Mother by Andrea Lee, 1984

The magic trick:

Using a variety of methods to characterize the mother in the story

Andrea Lee uses a variety of techniques here to honor her mother – or at least to portray the mother of the story’s narrator.

She uses anecdotes – miniature narratives that begin and end. She also describes the woman with broader adjectives and characterizations.

Then suddenly, toward the end of the story, she focuses on a particular memory that is a bit longer than the earlier bite-sized anecdotes. It deals with the mother’s actions after a neighbor commits suicide. It takes the story to a darker place, yes.
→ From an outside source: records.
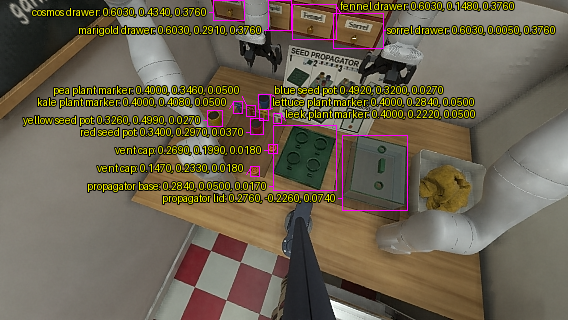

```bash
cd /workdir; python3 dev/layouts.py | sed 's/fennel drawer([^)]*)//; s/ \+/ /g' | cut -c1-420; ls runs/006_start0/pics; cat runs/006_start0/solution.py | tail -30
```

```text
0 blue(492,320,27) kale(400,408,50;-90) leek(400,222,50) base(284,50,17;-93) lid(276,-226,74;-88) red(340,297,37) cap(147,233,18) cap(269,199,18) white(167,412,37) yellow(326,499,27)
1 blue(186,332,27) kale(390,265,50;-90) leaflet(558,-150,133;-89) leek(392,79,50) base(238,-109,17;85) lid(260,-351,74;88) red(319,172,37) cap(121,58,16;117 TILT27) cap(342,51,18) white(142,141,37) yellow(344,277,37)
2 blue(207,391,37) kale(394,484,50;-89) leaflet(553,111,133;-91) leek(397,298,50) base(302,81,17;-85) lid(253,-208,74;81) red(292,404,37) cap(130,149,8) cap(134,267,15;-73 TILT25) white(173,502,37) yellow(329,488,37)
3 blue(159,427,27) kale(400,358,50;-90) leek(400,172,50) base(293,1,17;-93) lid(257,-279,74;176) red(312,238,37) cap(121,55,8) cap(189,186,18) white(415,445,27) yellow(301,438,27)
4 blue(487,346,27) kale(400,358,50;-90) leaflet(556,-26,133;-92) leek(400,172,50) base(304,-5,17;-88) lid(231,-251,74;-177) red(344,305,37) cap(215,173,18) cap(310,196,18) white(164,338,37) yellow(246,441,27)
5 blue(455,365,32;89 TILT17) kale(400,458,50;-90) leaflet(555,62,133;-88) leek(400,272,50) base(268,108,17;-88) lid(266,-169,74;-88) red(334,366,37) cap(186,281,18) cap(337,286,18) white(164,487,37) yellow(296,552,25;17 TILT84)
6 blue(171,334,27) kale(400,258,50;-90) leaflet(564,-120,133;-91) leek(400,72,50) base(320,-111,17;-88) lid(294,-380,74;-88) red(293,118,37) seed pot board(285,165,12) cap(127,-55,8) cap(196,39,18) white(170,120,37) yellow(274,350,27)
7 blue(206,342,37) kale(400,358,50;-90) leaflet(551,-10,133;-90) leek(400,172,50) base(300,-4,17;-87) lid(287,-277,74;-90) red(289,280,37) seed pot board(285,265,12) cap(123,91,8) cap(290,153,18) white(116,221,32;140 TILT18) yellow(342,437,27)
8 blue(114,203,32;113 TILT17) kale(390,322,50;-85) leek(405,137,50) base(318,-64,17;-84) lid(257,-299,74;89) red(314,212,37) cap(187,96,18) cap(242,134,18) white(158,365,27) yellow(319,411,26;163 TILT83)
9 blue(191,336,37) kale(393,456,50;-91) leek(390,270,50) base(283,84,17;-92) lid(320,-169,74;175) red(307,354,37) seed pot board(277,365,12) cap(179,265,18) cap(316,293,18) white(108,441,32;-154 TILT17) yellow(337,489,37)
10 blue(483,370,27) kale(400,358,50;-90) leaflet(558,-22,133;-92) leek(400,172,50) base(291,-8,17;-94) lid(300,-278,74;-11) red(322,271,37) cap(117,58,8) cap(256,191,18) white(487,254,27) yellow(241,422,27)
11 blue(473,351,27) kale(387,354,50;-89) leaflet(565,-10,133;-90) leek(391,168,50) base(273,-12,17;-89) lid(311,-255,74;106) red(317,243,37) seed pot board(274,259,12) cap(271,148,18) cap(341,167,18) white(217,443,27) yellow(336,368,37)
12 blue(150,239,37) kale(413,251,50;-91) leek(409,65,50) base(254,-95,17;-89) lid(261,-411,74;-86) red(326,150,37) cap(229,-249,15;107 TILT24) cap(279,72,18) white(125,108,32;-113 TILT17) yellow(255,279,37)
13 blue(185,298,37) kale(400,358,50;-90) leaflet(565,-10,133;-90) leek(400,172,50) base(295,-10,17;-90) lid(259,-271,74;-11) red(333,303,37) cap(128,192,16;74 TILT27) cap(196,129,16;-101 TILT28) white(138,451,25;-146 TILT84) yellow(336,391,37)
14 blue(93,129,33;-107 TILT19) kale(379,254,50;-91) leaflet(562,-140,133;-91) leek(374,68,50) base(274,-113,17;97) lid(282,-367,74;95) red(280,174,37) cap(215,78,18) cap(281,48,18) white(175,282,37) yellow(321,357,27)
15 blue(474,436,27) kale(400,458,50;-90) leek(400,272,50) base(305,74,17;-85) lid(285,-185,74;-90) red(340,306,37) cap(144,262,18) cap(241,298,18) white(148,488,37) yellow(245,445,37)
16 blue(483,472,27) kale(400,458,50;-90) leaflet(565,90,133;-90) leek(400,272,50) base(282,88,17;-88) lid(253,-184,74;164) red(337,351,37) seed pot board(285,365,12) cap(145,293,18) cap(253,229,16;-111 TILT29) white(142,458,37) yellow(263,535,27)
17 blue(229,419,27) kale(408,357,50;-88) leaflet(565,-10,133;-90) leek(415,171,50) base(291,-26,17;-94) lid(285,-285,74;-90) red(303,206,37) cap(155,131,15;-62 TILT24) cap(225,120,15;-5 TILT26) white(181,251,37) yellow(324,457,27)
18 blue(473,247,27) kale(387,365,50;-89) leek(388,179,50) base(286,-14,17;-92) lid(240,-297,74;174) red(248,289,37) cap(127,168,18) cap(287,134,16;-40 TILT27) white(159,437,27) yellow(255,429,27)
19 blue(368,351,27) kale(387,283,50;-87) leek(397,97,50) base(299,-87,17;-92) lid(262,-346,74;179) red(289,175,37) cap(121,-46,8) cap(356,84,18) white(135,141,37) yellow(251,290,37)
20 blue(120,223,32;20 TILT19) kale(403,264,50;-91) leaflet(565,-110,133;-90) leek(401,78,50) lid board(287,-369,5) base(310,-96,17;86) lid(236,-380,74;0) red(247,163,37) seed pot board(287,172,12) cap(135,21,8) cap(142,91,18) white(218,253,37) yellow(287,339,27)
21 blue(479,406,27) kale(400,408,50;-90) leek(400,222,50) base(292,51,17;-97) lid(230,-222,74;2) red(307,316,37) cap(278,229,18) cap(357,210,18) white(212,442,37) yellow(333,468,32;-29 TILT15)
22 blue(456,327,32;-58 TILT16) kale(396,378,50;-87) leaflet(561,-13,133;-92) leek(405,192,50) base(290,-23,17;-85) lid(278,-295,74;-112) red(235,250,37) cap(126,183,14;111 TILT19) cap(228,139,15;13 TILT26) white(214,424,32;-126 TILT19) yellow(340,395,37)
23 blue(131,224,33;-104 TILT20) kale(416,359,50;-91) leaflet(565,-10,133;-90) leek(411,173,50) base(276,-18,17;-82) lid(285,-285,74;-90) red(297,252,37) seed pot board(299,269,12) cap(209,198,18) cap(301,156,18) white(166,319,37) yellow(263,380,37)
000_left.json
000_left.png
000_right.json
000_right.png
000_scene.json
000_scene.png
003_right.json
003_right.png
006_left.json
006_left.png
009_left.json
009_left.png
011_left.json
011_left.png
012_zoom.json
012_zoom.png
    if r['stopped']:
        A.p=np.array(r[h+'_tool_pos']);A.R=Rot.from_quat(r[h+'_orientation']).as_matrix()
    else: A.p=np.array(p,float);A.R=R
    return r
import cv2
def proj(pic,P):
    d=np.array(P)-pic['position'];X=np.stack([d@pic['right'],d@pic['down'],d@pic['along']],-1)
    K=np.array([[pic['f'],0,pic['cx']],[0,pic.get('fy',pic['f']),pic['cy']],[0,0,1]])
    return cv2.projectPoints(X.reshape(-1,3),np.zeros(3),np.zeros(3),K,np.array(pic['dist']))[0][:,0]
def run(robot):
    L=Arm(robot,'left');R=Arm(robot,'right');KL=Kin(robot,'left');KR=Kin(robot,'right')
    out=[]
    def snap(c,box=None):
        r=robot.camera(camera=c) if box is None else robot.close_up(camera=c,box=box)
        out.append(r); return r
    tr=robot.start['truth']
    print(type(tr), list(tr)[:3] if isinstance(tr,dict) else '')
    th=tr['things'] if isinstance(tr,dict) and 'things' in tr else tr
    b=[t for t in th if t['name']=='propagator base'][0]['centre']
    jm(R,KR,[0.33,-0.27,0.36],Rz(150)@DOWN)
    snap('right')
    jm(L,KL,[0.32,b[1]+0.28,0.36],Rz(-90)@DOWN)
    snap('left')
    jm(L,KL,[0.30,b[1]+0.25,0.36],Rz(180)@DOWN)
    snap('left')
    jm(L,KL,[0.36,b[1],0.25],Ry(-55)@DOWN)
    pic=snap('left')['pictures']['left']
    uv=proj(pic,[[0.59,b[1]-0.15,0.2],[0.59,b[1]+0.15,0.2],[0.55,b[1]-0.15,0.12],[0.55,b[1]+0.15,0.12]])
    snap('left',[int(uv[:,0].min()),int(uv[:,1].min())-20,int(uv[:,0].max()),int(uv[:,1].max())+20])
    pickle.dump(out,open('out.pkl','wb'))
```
It also demonstrates an interesting connection between mother and daughter as they bond over their shared excitement, perverse as it may be, over their interaction with tragedy.

Even with this odd detour, the story manages to close by situating the mother in the kitchen, thus tying all the threads of memory together. And that’s quite a trick on Lee’s part.

The selection:

When she married my father, the prescribed young minister, my mother had become, inevitably, a schoolteacher – a beautiful one. She was full-faced, full-bodied with an indestructible olive skin and an extraordinary forehead – high, with two handsome hollows over the temples. She had a bright, perverse gaze, accentuated by a slight squint in her left eye, and a quite unusual physical strength. She swam miles every summer at the swim club, and at the small Quaker school, where I was a student and she taught sixth grade, it was common to see her jumping rope with the girls, her large bosom bobbing and a triumphant, rather disdainful smile on her face. Her pupils adored her, probably because her nature held a touch of the barbarism that all children admire: she would quell misbehavior, for instance, by threatening in a soft, convincing voice to pull off the erring student’s ears and fry them for supper.